To be fair, there are still a couple of Windows applications for which I’m looking for alternatives: Picasa, Paint.NET, ActiveSync (to sync my Windows Mobile phone, which I will not be replacing with an iPhone). I know about iPhoto for the first and Missing Sync for the last; I plan to copy some of my very large photo library over and let iPhoto convince me, but I’m turned off by the nearly $40 price tag for Missing Sync. Meanwhile, I’ve set up Bluetooth file transfer between the Mac and the phone — something that never worked on the Dell — and have managed to do backups of a sort for the time being.

I really don’t know where to begin for a good Mac OS alternative to Paint.NET. OS X doesn’t appear to come with an image editor and I don’t need anything as complex as Photoshop or the GIMP. Suggestions welcome!

As a longtime, dedicated Opera fan and user I’m rather surprised at how quickly I’ve taken to Safari. I had the Windows version of Safari on the Dell as a backup and testing browser, so I was familiar with it, and I do have the Mac OS version of Opera on the Mac but it’s sitting, forlorn, unused in the Dock. I found a HOWTO on getting iChat to work with Yahoo (it already works with AIM and other Jabber services); I’ve set up Mail with my email accounts and RSS feeds; I’ve imported most of my music into iTunes; I’ve recorded three podcast segments in GarageBand so far.

To use an over-used cliche, everything — or at least almost everything — just works. Want to wake up the machine? Open the lid, it wakes up. It doesn’t click and buzz and hum and whir for a while before deciding whether this will be one of the approximately 25% of times when, like the Dell, it will refuse to wake up. It connects to WiFi almost instantly. Bluetooth, mentioned above, works the way it should; in fact, I’ve been able to pair a set of Bluetooth headphones I bought to use with the phone to the Mac, and that never worked on the Dell (or even my company laptop, a Lenovo ThinkPad).

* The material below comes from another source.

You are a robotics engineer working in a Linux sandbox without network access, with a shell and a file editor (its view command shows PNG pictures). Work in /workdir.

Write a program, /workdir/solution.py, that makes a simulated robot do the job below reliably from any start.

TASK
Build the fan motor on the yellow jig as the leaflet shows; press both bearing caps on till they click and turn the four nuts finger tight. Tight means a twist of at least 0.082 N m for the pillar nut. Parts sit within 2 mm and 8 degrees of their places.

Things work the way I instinctively think they ought to work.

The point here is that I’m really quite happy with the Mac and, contrary to my expectations, I’m having very little trouble in learning to be comfortable with OS X.

Edit to add: I think I have my first downline. I’ve been bringing the Mac to work (I always brought the Dell to work) and a couple of the other engineers have been admiring it. One in particular just spent ten minutes asking me very specific questions about “how to do stuff” on the Mac, Web browsing, email, the usual. He seemed interested.